The poem is one which readily lends itself to an allegorical interpretation. For such an interpretation, the reader is referred to Mrs. Owen's paper, read before the Browning Society of London, and contained in the Society's Papers, Part IV., pp. 49* et seq. It is too long to be given here.




The Last Ride Together.



"The speaker is a man who has to give up the woman he loves; but his love is probably reciprocated, however inadequately, for his appeal for `a last ride together' is granted. The poem reflects his changing moods and thoughts as `here we are riding, she and I'. `Fail I alone in words and deeds? Why, all men strive, and who succeeds?' Careers, even careers called `successful', pass in review -- statesmen, poets, sculptors, musicians -- each fails in his ideal, for ideals are not attainable in this life of incompletions. But faith gains something for a man. He has loved this woman. That is something gained. If this life gave all, what were there to look forward to? `Now, heaven and she are beyond this ride.' Again, -- and this is his closing reflection, -- "`What if heaven be, that, fair and strong'", etc. -- Browning Soc. Papers, V., 144*.




By the Fireside.



Perhaps in no other of Mr. Browning's poems are the spiritual uses of "the love of wedded souls" more fully set forth than in the poem, `By the Fireside'.

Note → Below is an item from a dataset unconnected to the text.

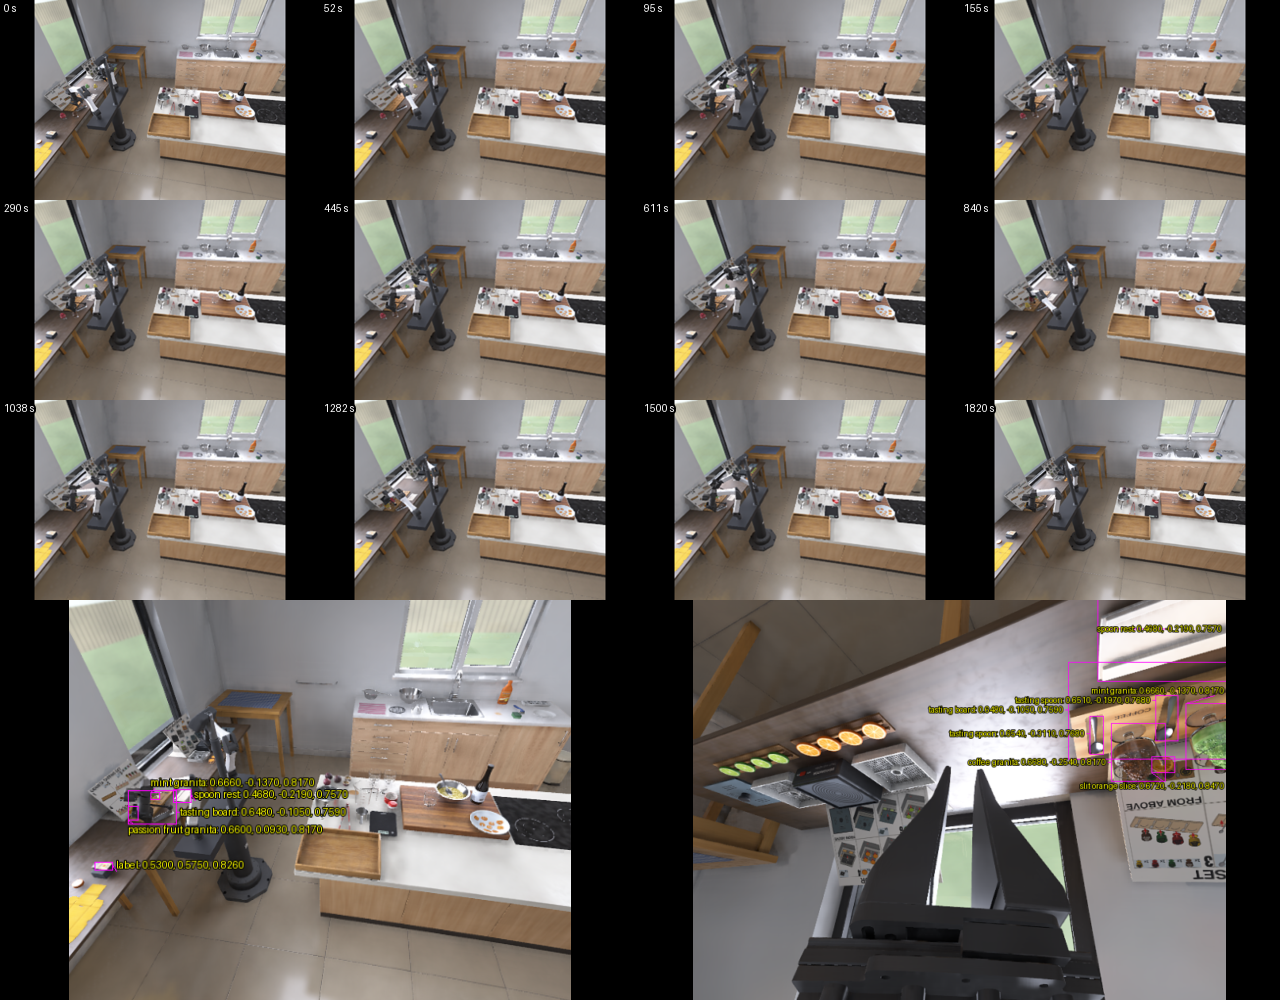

The Monologue is addressed by a happy husband to his "perfect wife, my Leonor". He looks forward to what he will do when the long, dark autumn evenings come -- the evenings of declining age, when the pleasant hue of his soul shall have dimmed, and the music of all its spring and summer voices shall be dumb in life's November. In his "waking dreams" he will "live o'er again" the happy life he has spent with his loved and loving companion. Passing out where the backward vista ends, he will survey, with her, the pleasant wood through which they have journeyed together. To the hazel-trees of England, where their childhood passed, succeeds a rarer sort, till, by green degrees, they at last slope to Italy, and youth, -- Italy, the woman-country, loved by earth's male-lands. She being the trusted guide, they stand at last in the heart of things, the heaped and dim woods all around them, the single and slim thread of water slipping from slab to slab, the ruined chapel perched half-way up in the Alpine gorge, reached by the one-arched bridge where the water is stopped in a stagnant pond, where all day long a bird sings, and a stray sheep drinks at times. Here, where at afternoon, or almost eve, the silence grows conscious to that degree, one half feels it must get rid of what it knows, they walked side by side, arm in arm, and cheek to cheek; cross silent the crumbling bridge, pity and praise the sweet chapel, read the dead builder's date, 'five, six, nine, recross the bridge, take the path again -- but wait! Oh moment one and infinite! the west is tender, with its one star, the chrysolite! the sights and sounds, the lights and shades, make up a spell; a moment after, and unseen hands are hanging the night around them fast, but they know that a bar has been broken between life and life, that they are mixed at last in spite of the mortal screen.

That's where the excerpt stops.